I think we have given it plenty of time for such a discussion and the amount of events and actions happening around training on copyrighted works from images, songs and deepfakes for the lawsuits and licensing deals to happen and it all converging to paying for the data; hence OpenAI and may others doing so due to risks in such lawsuits.

> AI outputs should be regulated, of course. Obviously impersonation and copyright law already applies to AI systems. But a discussion on training inputs is entirely novel to man and our laws, and it's a very nuanced and important topic. And as AI advances, it becomes increasingly difficult because of the diminishing distinction between "organic" learning and "artificial" learning.

Copyright law does not care, nor is the overlying problem about using such a generative AI system for non-commercial uses such as for education or private use-cases. The line is being drawn as soon as it is commercialized and the fair use excuses fall apart. Even if the AI advances, so does the traceability methods and questions on the dataset being used. [0]

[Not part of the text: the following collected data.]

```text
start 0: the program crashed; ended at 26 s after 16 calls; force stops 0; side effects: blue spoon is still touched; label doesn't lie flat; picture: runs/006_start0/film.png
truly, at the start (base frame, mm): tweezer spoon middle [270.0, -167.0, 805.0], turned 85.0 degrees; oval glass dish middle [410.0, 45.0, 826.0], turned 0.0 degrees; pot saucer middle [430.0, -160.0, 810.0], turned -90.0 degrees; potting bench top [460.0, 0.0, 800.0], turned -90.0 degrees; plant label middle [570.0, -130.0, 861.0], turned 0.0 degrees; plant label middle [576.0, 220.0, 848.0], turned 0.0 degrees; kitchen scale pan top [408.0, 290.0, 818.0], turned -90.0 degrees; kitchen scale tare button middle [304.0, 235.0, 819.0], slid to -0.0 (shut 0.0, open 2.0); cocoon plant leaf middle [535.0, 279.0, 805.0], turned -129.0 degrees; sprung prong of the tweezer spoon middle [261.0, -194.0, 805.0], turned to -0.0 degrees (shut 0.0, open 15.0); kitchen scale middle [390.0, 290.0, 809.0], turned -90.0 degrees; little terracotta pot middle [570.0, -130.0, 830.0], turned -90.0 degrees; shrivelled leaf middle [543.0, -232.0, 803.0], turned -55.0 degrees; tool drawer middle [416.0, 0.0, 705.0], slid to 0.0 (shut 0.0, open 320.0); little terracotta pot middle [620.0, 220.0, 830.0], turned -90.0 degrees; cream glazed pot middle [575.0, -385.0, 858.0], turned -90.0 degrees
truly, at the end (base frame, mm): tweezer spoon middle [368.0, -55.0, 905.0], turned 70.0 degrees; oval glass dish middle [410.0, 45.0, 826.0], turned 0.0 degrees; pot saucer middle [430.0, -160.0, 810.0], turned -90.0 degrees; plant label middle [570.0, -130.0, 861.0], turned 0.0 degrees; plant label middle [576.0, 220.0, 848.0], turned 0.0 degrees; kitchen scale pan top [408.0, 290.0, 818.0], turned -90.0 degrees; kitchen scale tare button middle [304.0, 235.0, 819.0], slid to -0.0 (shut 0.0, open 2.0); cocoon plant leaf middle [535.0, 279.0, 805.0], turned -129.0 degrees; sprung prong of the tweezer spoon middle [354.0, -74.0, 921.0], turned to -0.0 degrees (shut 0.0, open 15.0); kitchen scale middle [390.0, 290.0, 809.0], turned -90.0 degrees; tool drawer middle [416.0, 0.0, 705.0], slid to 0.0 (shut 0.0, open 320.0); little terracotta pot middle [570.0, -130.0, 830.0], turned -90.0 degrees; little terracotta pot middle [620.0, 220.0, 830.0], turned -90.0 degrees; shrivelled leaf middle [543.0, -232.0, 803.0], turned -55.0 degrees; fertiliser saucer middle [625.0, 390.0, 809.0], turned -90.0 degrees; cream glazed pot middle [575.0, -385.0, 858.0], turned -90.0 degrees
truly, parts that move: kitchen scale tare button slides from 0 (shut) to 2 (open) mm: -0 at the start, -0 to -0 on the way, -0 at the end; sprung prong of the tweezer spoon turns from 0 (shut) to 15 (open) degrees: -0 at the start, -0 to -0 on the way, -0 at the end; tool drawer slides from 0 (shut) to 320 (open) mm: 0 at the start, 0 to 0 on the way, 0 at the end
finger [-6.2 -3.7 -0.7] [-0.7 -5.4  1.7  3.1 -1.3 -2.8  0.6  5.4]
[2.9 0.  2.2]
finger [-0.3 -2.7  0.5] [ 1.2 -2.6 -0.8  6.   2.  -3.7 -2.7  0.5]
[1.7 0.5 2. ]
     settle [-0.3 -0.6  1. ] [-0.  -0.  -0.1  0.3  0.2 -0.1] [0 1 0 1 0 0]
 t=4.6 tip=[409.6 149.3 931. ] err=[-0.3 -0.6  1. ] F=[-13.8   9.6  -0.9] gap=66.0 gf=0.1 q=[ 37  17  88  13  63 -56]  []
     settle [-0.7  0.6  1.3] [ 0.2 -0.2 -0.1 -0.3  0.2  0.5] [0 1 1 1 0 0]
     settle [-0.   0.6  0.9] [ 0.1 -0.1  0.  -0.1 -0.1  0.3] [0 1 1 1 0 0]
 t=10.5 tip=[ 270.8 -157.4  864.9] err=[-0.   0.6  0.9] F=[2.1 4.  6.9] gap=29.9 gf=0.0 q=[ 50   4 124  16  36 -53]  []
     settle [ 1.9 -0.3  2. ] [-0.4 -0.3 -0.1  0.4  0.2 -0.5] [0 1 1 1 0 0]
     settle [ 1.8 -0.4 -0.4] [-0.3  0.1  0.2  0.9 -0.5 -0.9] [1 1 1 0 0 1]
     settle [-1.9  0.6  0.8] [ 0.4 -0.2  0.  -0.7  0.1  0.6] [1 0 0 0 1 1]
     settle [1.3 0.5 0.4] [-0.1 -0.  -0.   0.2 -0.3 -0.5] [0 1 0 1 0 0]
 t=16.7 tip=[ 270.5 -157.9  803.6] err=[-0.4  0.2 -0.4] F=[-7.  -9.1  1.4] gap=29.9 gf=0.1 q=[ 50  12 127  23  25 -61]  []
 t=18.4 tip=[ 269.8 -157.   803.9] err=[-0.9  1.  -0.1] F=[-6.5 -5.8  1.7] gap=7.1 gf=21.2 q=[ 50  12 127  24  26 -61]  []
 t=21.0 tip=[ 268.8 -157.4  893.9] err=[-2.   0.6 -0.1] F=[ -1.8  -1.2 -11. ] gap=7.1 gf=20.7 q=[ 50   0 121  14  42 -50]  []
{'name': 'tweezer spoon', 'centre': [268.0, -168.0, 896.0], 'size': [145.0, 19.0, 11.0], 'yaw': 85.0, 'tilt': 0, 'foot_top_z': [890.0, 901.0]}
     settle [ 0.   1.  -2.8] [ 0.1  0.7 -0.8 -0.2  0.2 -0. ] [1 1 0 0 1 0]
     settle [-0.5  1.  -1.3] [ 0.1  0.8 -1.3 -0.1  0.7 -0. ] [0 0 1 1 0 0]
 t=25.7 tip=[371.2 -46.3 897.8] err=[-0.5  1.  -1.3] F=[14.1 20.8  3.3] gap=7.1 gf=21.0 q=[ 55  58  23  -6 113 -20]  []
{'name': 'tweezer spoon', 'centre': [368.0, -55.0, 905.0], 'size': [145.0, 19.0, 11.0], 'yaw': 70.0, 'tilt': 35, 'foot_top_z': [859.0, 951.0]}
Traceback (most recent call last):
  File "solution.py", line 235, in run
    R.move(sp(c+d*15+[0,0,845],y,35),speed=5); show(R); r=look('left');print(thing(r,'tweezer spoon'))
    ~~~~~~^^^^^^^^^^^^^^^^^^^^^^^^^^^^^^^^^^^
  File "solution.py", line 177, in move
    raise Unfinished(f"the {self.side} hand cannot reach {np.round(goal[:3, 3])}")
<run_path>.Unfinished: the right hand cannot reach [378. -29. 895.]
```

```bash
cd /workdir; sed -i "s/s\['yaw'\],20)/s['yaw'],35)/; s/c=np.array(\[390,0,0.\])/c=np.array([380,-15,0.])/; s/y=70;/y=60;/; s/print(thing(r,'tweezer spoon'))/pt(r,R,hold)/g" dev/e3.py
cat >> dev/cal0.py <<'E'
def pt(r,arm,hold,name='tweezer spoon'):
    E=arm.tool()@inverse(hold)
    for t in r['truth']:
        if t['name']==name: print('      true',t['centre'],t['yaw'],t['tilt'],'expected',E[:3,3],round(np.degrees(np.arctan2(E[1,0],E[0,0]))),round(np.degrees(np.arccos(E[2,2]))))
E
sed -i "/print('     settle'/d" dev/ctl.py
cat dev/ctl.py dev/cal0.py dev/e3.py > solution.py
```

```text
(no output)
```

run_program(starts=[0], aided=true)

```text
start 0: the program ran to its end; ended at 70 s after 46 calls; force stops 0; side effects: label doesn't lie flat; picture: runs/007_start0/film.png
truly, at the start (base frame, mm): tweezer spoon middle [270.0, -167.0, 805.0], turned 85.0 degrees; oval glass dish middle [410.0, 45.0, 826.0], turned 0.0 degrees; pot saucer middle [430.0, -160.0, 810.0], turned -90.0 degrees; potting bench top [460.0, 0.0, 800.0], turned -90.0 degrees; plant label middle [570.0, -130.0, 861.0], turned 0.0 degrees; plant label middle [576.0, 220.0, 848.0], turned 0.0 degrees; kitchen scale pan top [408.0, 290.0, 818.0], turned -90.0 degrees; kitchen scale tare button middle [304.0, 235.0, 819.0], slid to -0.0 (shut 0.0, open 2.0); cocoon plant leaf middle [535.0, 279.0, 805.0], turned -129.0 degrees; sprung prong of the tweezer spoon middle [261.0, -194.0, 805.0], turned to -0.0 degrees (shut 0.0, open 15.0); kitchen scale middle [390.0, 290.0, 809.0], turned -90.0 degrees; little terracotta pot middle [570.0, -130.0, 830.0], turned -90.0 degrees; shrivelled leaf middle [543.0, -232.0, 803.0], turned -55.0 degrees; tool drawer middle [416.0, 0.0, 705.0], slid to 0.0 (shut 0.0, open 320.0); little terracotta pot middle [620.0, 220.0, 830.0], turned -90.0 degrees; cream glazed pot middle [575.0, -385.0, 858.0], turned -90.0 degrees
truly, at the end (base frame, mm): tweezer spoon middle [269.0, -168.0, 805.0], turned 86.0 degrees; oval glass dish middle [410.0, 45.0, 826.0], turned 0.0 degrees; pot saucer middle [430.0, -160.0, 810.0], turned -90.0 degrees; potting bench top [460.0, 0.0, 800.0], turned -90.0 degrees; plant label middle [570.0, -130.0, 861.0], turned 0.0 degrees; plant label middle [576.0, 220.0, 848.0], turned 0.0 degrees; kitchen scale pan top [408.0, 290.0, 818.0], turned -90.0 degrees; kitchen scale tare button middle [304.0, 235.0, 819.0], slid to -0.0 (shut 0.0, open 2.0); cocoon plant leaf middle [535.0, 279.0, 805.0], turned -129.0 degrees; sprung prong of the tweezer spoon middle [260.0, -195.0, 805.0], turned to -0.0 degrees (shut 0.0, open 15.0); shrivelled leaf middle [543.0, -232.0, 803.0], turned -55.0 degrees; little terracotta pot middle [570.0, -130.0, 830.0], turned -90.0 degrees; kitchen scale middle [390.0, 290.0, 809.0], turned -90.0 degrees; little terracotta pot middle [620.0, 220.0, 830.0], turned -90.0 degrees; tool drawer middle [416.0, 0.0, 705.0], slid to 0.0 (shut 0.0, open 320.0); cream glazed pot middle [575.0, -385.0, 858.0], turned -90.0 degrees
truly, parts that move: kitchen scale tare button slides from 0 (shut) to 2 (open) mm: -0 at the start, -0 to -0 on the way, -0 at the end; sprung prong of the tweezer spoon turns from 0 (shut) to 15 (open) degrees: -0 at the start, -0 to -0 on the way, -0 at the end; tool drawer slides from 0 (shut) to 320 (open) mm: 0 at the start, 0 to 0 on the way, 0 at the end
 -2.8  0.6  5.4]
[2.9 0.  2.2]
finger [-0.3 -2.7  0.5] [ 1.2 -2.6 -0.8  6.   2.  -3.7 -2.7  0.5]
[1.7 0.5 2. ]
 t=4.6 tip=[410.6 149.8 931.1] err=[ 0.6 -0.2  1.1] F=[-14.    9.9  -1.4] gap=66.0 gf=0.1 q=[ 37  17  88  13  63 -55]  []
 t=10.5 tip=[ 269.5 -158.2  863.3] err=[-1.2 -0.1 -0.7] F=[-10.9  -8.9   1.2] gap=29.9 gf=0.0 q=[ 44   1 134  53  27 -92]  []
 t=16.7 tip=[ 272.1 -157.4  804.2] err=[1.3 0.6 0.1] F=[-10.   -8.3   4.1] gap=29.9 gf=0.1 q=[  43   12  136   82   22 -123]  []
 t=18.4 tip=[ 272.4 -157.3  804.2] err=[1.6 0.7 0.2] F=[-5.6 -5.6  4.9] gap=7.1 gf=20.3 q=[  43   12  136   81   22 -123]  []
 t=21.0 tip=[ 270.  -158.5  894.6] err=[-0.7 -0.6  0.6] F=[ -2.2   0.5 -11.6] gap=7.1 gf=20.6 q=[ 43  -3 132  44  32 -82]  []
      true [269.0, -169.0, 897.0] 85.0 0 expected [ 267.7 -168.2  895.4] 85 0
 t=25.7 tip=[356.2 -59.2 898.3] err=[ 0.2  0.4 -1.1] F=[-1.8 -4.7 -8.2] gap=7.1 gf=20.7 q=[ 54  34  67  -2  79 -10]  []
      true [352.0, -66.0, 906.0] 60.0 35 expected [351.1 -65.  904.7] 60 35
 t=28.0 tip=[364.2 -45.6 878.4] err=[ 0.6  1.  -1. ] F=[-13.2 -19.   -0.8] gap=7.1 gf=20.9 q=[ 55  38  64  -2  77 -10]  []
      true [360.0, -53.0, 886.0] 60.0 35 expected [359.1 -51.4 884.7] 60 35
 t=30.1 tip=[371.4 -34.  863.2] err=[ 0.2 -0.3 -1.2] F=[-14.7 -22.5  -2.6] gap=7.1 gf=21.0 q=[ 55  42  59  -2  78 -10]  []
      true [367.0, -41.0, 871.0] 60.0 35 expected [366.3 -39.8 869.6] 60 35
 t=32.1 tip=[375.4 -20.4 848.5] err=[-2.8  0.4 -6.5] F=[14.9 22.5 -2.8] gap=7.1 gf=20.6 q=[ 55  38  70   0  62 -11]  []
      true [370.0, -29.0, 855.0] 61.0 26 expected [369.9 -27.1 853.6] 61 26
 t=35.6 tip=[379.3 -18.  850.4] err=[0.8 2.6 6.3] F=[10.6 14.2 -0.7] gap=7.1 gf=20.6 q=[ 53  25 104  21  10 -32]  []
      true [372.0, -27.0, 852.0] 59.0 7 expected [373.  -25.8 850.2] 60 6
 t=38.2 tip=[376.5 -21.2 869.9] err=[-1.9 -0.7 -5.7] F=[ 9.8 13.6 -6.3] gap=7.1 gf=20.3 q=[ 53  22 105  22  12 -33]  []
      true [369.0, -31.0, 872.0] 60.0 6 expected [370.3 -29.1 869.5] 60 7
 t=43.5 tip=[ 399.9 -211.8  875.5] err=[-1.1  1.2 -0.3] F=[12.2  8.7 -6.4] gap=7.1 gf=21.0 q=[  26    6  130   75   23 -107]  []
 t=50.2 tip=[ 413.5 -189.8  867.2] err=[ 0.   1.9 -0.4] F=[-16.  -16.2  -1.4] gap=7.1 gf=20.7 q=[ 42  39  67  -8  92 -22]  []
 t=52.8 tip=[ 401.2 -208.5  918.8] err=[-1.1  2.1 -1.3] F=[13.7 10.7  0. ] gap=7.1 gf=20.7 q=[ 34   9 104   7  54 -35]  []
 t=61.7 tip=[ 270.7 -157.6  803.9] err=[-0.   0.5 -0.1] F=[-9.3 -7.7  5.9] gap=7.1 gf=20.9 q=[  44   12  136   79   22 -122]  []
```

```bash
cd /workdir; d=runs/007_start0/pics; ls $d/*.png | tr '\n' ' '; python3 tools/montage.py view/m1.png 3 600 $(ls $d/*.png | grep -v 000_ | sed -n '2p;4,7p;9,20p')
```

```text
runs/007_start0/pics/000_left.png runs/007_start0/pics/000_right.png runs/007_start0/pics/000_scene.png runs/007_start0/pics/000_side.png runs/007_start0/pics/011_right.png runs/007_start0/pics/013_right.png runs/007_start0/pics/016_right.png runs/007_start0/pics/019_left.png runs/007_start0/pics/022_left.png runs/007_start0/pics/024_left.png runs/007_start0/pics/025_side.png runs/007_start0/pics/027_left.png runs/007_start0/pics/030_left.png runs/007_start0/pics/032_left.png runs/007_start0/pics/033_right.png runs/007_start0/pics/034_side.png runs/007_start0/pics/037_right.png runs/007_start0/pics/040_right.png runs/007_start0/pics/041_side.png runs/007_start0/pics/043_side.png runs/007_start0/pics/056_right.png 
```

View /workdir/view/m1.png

It costs musicians close to nothing to target and file lawsuits against commercial voice cloners. Not even training on copyrighted songs was an option for tools like DanceDiffusion [1] due to that same risk which is why training on public domain sounds audio was the safer alternative rather than run the risk of lawsuits and ask questions on the training set by tons of musicians.

[0] https://c2pa.org

[1] https://techcrunch.com/2023/09/13/stability-ai-gunning-for-a...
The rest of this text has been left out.